All parents, no matter what their own relationship with the Lord is, need God’s mercy every single day. If you, young person, ever think that you’re just doing a fine job and you’d like God to he’p you and don’t constantly realize that even if you are doing everything perfectly you need God’s hand of mercy on your child and your parenting and your family every single day, you might be in for an unpleasant surprise. Parents, humble yourselves before God and plead with Him for guidance. Don’t ever expect your child to learn about Christ by osmosis, just being near you.
26 ¶ Also to punish the just is not good, nor to strike princes for equity.
Unjust punishment and punishing people who have done no wrong by its policies is bad for government to do as it is also wrong for the people to punish their elected leaders for simply doing their jobs. We may not like a policy of our government but if it is within the Constitutional allowed limits of government then we have no cause to defame, denounce, or try to sabotage its doings. In the same respect the government should not enact policies that punish people who simply want to make a living and do right.
Parents should not be the source of unjust rebukes against their children and children should not badmouth and disrespect their parents, in the same regard. No one should suffer under any authority for doing right and no one in authority should be defamed for doing their job fairly and within legally prescribed bounds.
27 ¶ He that hath knowledge spareth his words: and a man of understanding is of an excellent spirit. 28 Even a fool, when he holdeth his peace, is counted wise: and he that shutteth his lips is esteemed a man of understanding.

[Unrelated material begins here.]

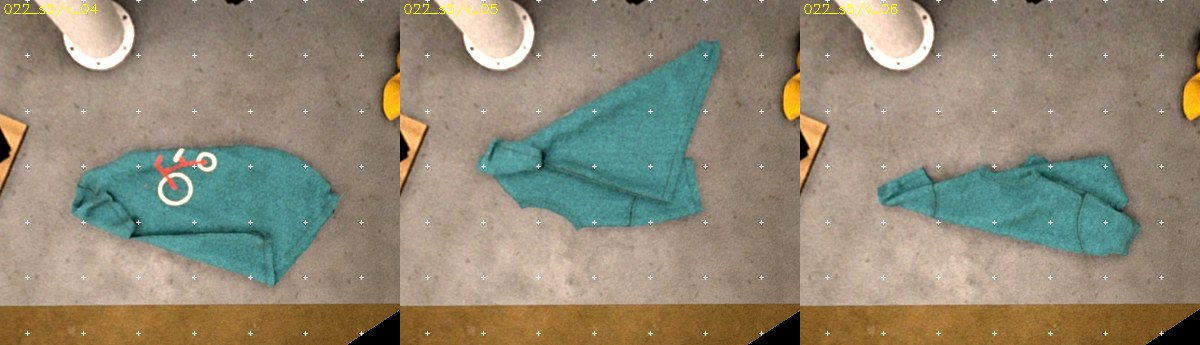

There is a saying; “it is better to remain silent and be thought a fool, than to open one’s mouth and remove all doubt”. The Proverbs have told us many times before that guarding your lips and watching your words are proof of your wisdom. A person who watches what they say is possessed of an excellent spirit. Even a fool, and the Proverbs have had many bad things to say about a fool, even a fool looks wise when he watches his tongue, which admittedly is very difficult for him. Be careful what you say and how you say it. If you really know something, even Christ, you’ll use your words sparingly and carefully, not wanting to confuse or impart some incorrect thing to a person. A babbler just tends to leave a person with more questions than answers.
Proverbs 15:2 The tongue of the wise useth knowledge aright: but the mouth of fools poureth out foolishness.